REPUBLIKA.CO.ID, JAKARTA— Rasulullah SAW adalah sosok pemaaf. Sikap tersebut sangat beliau tekankan kepada umatnya.
Hal ini diungkapkan pakar tafsir dan fiqih yang juga pengasuh Pondok Pesantren Tahfidzul Quran, Lembaga Pembinaan Pendidikan dan Pengembangan Ilmu Alquran (LP3iA) Narukan, Rembang, KH Ahmad Bahauddin Nursalim atau akrab disapa Gus Baha, dalam halal bi halal bersama Dharma Wanita Persatuan Kementerian Agama yang disiarkan virtual melalui akun resmi YouTube Official LP3iA, sebagaimana dikutip dari dokumentasi Harian Republika.

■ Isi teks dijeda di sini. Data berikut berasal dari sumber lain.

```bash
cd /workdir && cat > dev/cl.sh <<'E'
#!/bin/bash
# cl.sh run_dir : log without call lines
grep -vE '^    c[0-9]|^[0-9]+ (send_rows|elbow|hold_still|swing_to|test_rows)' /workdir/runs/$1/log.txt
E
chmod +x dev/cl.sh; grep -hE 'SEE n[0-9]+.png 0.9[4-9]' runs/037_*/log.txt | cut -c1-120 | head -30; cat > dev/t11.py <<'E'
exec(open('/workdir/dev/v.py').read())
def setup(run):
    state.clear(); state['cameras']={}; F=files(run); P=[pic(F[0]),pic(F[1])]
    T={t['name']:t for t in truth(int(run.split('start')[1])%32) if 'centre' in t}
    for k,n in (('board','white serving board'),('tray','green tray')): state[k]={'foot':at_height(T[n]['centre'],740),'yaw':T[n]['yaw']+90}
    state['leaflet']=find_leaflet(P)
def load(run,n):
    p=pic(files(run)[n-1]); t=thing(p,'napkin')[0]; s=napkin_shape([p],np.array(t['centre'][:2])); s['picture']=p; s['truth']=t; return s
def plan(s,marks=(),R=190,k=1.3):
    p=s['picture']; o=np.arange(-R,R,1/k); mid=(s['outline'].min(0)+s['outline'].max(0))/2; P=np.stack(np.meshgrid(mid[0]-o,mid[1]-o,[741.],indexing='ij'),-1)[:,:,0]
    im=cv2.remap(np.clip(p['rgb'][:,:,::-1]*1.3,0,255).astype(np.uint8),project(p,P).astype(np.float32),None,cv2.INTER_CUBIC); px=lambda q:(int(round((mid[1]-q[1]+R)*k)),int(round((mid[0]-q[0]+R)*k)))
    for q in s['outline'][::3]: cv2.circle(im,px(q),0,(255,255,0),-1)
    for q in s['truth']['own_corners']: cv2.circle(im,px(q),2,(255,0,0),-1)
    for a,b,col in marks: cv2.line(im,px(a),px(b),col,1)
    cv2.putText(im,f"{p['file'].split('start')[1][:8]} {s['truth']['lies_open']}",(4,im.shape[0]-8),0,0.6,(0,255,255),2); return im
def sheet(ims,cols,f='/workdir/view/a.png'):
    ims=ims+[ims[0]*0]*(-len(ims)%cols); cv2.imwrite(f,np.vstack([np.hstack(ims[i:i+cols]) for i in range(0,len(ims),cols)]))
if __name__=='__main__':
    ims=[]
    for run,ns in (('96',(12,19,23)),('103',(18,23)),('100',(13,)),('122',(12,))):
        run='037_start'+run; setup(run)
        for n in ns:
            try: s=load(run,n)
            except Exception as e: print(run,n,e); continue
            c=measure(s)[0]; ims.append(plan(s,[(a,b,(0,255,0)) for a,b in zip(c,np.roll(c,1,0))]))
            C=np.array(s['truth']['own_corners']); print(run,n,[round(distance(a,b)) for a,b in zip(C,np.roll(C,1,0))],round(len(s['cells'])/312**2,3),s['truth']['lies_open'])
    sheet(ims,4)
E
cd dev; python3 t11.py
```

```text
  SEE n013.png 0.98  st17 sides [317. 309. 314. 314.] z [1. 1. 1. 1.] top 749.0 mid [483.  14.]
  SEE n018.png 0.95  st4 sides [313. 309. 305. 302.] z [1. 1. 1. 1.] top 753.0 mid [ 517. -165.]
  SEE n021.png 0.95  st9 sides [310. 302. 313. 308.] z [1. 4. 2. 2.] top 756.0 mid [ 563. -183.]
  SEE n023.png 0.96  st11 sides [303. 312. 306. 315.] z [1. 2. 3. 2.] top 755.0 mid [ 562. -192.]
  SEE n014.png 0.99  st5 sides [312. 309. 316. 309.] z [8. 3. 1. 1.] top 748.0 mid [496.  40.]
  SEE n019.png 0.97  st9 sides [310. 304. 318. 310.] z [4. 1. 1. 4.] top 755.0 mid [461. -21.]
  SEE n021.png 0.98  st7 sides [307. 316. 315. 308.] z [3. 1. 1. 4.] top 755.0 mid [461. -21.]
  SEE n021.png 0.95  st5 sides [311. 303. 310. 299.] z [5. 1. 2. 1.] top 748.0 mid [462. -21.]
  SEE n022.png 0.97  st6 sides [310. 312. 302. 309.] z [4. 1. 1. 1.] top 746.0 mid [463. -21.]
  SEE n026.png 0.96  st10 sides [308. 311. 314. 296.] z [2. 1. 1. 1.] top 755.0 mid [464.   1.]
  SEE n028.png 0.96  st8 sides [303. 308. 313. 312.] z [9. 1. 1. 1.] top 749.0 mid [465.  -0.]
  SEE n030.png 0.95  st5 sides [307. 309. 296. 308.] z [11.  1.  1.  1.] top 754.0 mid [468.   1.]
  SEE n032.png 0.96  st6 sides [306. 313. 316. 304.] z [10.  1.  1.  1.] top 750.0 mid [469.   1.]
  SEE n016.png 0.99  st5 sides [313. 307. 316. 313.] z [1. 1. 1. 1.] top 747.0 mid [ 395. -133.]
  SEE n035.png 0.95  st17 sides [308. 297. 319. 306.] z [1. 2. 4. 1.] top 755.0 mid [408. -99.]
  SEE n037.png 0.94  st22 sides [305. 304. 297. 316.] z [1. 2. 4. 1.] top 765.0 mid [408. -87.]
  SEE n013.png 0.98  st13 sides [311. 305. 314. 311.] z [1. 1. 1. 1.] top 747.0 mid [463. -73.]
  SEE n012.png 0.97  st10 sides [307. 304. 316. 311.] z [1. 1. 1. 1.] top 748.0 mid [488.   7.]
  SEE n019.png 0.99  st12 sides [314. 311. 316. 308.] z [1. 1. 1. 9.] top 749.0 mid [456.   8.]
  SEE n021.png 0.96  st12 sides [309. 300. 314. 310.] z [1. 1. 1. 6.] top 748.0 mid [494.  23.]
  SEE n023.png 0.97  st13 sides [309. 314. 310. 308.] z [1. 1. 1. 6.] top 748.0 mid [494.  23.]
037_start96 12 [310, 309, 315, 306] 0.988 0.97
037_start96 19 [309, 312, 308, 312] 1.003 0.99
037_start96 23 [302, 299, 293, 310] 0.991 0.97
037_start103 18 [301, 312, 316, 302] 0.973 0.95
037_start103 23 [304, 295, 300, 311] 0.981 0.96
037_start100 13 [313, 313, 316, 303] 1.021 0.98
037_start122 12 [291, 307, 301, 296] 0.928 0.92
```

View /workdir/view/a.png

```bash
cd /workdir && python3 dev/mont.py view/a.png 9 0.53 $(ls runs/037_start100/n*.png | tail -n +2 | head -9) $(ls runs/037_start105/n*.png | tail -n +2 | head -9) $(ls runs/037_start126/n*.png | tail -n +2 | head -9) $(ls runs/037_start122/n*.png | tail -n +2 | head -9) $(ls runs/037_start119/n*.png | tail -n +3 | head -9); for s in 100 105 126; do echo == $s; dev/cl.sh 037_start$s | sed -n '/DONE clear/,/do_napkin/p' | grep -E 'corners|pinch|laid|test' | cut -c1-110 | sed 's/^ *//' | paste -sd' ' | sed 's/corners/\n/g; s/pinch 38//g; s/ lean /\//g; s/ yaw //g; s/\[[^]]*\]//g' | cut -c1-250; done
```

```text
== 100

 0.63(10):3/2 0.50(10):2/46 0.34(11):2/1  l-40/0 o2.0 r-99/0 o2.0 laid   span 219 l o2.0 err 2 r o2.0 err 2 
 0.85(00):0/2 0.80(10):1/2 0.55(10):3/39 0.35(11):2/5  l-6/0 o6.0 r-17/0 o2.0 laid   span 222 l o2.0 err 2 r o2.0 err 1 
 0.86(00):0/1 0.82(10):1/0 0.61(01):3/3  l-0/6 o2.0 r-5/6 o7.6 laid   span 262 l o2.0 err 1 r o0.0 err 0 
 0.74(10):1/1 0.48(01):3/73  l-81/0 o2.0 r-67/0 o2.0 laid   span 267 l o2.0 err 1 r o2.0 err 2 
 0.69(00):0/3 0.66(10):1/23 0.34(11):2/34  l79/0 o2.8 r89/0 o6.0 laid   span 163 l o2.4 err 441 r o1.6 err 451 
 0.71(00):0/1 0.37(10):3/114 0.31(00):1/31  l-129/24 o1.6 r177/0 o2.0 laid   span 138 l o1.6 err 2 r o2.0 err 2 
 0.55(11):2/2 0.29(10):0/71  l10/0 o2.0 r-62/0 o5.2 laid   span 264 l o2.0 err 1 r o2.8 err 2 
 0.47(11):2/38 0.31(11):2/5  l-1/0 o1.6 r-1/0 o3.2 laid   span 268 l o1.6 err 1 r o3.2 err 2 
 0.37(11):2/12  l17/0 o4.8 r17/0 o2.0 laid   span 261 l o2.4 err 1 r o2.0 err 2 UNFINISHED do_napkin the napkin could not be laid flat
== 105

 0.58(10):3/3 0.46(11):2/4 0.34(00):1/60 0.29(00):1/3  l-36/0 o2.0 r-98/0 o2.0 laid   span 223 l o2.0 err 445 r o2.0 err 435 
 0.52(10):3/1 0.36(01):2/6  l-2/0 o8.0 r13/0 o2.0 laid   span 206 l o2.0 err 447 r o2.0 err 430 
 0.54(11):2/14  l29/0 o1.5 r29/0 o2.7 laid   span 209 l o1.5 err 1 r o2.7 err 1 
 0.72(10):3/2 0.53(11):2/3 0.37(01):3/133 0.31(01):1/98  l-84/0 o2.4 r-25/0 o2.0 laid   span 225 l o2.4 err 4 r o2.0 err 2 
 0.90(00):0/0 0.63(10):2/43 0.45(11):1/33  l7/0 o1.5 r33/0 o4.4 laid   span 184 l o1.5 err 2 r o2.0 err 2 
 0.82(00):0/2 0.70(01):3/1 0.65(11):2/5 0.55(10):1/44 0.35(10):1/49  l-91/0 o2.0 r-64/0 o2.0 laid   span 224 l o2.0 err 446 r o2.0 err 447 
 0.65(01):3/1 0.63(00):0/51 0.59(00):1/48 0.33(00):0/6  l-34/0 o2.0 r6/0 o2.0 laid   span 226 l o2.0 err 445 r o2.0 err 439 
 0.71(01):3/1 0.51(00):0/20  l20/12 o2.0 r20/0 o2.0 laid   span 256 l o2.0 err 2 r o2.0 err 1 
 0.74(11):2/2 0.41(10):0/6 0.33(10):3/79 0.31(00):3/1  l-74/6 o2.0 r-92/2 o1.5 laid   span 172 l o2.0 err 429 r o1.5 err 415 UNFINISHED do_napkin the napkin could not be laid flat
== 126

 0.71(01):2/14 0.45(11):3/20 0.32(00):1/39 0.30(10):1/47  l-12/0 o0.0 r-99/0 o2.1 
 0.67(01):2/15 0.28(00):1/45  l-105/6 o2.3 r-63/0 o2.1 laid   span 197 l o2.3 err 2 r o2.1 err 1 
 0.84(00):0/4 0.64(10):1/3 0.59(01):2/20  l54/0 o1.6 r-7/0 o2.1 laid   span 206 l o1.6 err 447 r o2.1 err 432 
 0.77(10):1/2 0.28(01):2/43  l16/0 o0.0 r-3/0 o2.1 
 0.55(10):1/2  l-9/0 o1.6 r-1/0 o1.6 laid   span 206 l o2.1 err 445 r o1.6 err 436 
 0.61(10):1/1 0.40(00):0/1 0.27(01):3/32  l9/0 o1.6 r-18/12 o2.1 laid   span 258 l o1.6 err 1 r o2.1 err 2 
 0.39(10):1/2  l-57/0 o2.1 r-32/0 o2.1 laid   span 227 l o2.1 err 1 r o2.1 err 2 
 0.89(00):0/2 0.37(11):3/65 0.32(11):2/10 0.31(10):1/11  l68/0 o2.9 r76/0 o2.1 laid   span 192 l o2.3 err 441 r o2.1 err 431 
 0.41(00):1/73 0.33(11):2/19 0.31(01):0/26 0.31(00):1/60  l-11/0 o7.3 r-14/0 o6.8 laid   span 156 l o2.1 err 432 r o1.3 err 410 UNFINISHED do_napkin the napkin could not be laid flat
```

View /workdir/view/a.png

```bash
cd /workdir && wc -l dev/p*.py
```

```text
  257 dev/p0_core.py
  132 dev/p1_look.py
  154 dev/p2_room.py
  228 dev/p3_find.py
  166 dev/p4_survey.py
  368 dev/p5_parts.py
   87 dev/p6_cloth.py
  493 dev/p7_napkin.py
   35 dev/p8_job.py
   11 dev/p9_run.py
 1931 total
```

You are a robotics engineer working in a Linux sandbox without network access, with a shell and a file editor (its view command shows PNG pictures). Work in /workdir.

Begitupun Rasulullah yang dengan mudah memaafkan Datsur bin Harits seorang pemimpin dari Bani Tsa'labah yang sangat membenci Rasulullah dan ajaran Islam sehingga bermaksud membunuh Rasulullah.
Karenanya menurut Gus Baha, sikap mau memberi, memaklumi, dan memaafkan sangat penting dalam menjalani hidup.
"Jadi cerita-cerita seperti ini juga ada dalam khazanah kita, sehingga membentuk perilaku-perilaku kiai Indonesia itu toleransinya luar biasa. Itulah yang membuat kita bisa hidup berbangsa dan bernegara. Jadi memaafkan itu kata kunci bersosialisasi baik dengan keluarga, dengan tetangga, dengan semua warga Indonesia," kata Gus Baha.
Dalam kitab As Syifa yang menjelaskan tentang kelebihan-kelebihan Rasulullah SAW dijelaskan bahwa di antara pokok dari sifat dasar Nabi Muhammad SAW adalah pemaaf.
Seperti dikisahkan dalam satu waktu, Rasulullah mengalami luka yang disebabkan serangan musuh. Lalu ada seorang sahabat meminta agar Rasulullah melaknat orang-orang yang telah menyakitinya.
Namun, Rasulullah menjawab bahwa dia diutus Allah SWT bukan untuk menjadi pelaknat melainkan menyampaikan dakwah dengan baik dan menjadi rahmat. Bahkan Rasulullah mendoakan orang-orang yang telah melukainya agar mendapat hidayah.